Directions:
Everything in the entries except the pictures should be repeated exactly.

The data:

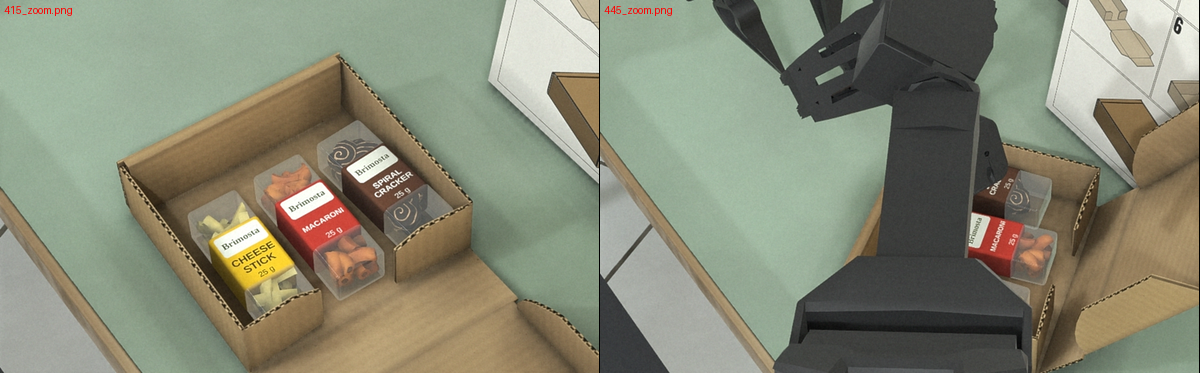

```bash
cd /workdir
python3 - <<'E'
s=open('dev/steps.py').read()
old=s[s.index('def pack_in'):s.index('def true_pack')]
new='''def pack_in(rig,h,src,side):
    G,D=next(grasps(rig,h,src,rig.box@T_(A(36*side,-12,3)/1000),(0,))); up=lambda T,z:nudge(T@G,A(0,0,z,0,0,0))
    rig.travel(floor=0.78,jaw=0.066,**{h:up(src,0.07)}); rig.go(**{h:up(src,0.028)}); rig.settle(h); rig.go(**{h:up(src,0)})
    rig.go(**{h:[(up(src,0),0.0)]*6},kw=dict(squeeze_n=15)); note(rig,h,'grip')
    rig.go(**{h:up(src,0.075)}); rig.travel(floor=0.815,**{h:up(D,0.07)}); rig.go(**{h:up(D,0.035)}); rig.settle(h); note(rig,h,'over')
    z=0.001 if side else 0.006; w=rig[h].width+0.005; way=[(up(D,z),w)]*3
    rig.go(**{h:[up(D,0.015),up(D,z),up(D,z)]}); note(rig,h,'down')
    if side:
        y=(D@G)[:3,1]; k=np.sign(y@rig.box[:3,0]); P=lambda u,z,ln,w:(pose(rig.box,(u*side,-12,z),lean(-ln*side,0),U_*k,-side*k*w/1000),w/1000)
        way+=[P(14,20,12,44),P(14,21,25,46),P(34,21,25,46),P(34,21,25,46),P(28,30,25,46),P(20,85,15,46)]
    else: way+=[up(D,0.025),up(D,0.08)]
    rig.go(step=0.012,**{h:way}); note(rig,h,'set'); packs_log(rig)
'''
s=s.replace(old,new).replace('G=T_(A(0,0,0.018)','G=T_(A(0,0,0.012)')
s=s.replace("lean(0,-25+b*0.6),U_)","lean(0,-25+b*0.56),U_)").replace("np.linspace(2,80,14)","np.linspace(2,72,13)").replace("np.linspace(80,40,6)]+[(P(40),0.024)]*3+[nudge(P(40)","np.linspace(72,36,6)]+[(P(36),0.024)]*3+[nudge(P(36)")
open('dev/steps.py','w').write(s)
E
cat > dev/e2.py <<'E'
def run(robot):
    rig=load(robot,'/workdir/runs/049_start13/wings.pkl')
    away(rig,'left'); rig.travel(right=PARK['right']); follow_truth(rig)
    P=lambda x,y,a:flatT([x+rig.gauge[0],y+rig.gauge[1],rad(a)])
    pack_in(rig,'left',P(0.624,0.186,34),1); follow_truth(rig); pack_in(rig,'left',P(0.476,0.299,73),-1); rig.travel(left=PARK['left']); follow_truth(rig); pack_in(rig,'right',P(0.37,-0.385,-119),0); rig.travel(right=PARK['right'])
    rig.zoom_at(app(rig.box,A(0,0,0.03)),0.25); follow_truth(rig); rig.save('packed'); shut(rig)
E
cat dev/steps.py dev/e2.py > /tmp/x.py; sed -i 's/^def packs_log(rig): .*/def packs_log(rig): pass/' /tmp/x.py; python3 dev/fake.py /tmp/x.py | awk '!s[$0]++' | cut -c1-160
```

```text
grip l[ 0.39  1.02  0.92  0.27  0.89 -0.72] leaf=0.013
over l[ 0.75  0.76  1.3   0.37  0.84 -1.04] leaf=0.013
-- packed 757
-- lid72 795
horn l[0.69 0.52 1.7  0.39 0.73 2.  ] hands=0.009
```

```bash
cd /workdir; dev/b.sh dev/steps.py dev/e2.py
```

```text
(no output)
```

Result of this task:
```bash
cd /workdir
python3 - <<'E'
s=open('dev/steps.py').read()
old=s[s.index('def pack_in'):s.index('def true_pack')]
new='''def pack_in(rig,h,src,side):
    G,D=next(grasps(rig,h,src,rig.box@T_(A(36*side,-12,3)/1000),(0,))); up=lambda T,z:nudge(T@G,A(0,0,z,0,0,0))
    rig.travel(floor=0.78,jaw=0.066,**{h:up(src,0.07)}); rig.go(**{h:up(src,0.028)}); rig.settle(h); rig.go(**{h:up(src,0)})
    rig.go(**{h:[(up(src,0),0.0)]*6},kw=dict(squeeze_n=15)); note(rig,h,'grip')
    rig.go(**{h:up(src,0.075)}); rig.travel(floor=0.815,**{h:up(D,0.07)}); rig.go(**{h:up(D,0.035)}); rig.settle(h); note(rig,h,'over')
    z=0.001 if side else 0.006; w=rig[h].width+0.005; way=[(up(D,z),w)]*3
    rig.go(**{h:[up(D,0.015),up(D,z),up(D,z)]}); note(rig,h,'down')
    if side:
        y=(D@G)[:3,1]; k=np.sign(y@rig.box[:3,0]); P=lambda u,z,ln,w:(pose(rig.box,(u*side,-12,z),lean(-ln*side,0),U_*k,-side*k*w/1000),w/1000)
        way+=[P(14,20,12,44),P(14,21,25,46),P(34,21,25,46),P(34,21,25,46),P(28,30,25,46),P(20,85,15,46)]
    else: way+=[up(D,0.025),up(D,0.08)]
    rig.go(step=0.012,**{h:way}); note(rig,h,'set'); packs_log(rig)
'''
s=s.replace(old,new).replace('G=T_(A(0,0,0.018)','G=T_(A(0,0,0.012)')
s=s.replace("lean(0,-25+b*0.6),U_)","lean(0,-25+b*0.56),U_)").replace("np.linspace(2,80,14)","np.linspace(2,72,13)").replace("np.linspace(80,40,6)]+[(P(40),0.024)]*3+[nudge(P(40)","np.linspace(72,36,6)]+[(P(36),0.024)]*3+[nudge(P(36)")
open('dev/steps.py','w').write(s)
E
cat > dev/e2.py <<'E'
def run(robot):
    rig=load(robot,'/workdir/runs/049_start13/wings.pkl')
    away(rig,'left'); rig.travel(right=PARK['right']); follow_truth(rig)
    P=lambda x,y,a:flatT([x+rig.gauge[0],y+rig.gauge[1],rad(a)])
    pack_in(rig,'left',P(0.624,0.186,34),1); follow_truth(rig); pack_in(rig,'left',P(0.476,0.299,73),-1); rig.travel(left=PARK['left']); follow_truth(rig); pack_in(rig,'right',P(0.37,-0.385,-119),0); rig.travel(right=PARK['right'])
    rig.zoom_at(app(rig.box,A(0,0,0.03)),0.25); follow_truth(rig); rig.save('packed'); shut(rig)
E
cat dev/steps.py dev/e2.py > /tmp/x.py; sed -i 's/^def packs_log(rig): .*/def packs_log(rig): pass/' /tmp/x.py; python3 dev/fake.py /tmp/x.py | awk '!s[$0]++' | cut -c1-160
```

```text
grip l[ 0.39  1.02  0.92  0.27  0.89 -0.72] leaf=0.013
over l[ 0.75  0.76  1.3   0.37  0.84 -1.04] leaf=0.013
-- packed 757
-- lid72 795
horn l[0.69 0.52 1.7  0.39 0.73 2.  ] hands=0.009
```

```bash
cd /workdir; dev/b.sh dev/steps.py dev/e2.py
```

```text
(no output)
```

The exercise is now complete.